Nick flips a switch, and to Alice, it is her very own wonder land except that Nick is whether he wants or not conscious that the drama is slowly but surely being set around him and his life. I n addition or rather further compounding the situation, the site of construction which employs him is considering the option of replacing human workers like his flamboyant friend called Monty (Whipp Andrew), to android workers the likes of Alice who do not require any gasps or breaks. Being some sort of a manager at the job site, Nick’s colleagues urge him to “do the right thing” and stand up to management who wishes to roll out the use of SIMs. At the same time, from children whining my head off at home to a senile spouse in a hospital and ‘my own’ SIM who has become naughty beyond comprehension.
Even with such compelling topics as misogyny and class hatred, when all is said and done, Subservience simply feels like fan service for those looking for a quick A.I.-driven science fiction. Ironically — it has been stated by the viewers that Subservience is like a rated R version of M3GAN movie.
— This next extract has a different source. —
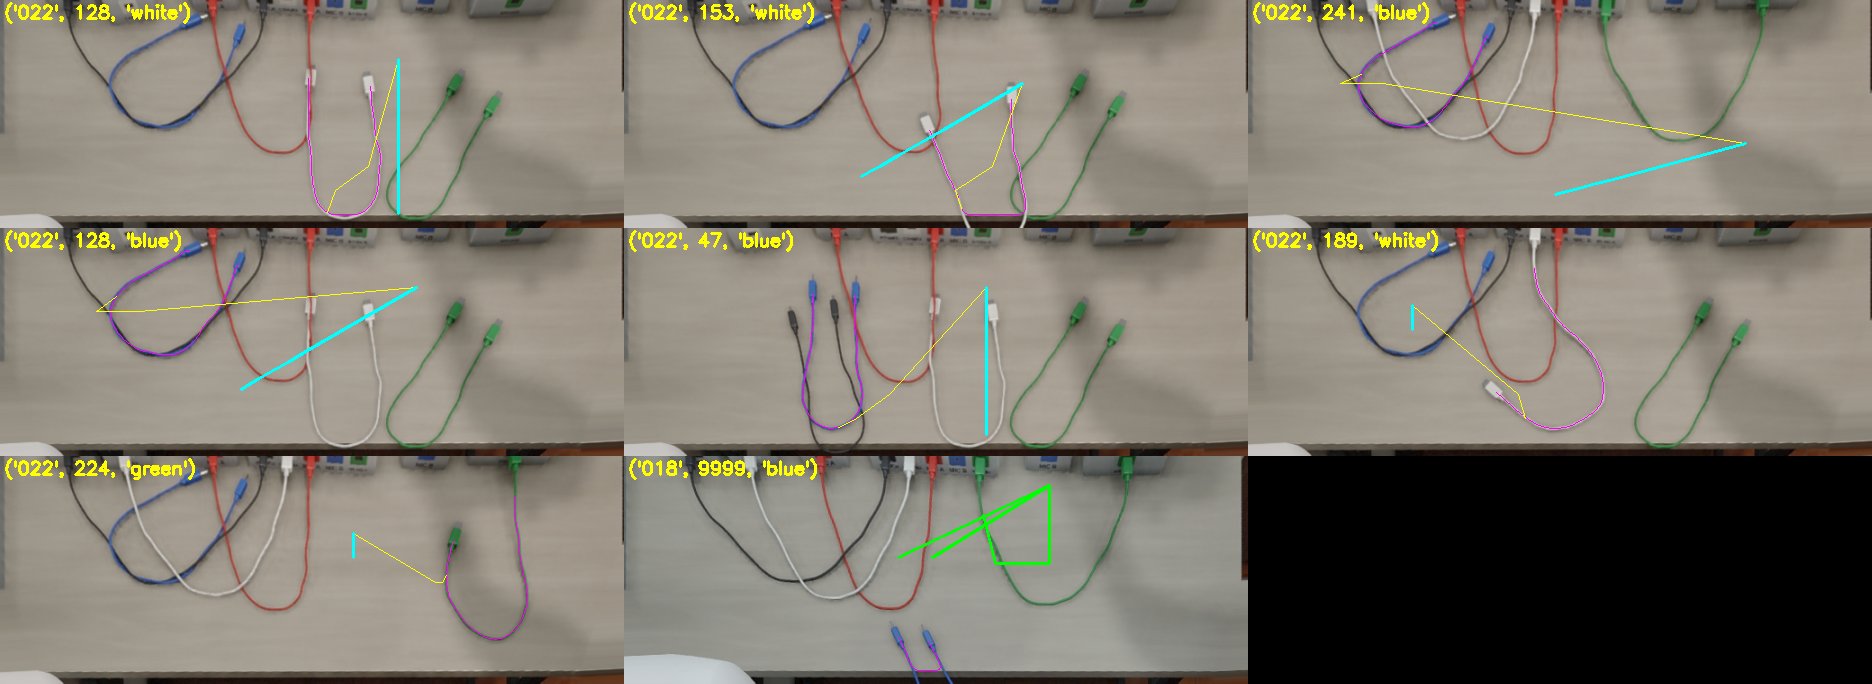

It would be better if Subservience were a good movie; And it should be because there is more depth and more to this than what was apparently just an AI Child’s Play. But on the other hand, M3GAN is a lot more fun and a lot more cinematic than Subservience — in fact, none of the more entertaining aspects of the latter were ever remotely close. Whether it is the cheap production, the mediocre characterization, or the cliched plot arc, Subservience just isn’t up to the level of its concepts or Fox’s creepy turn.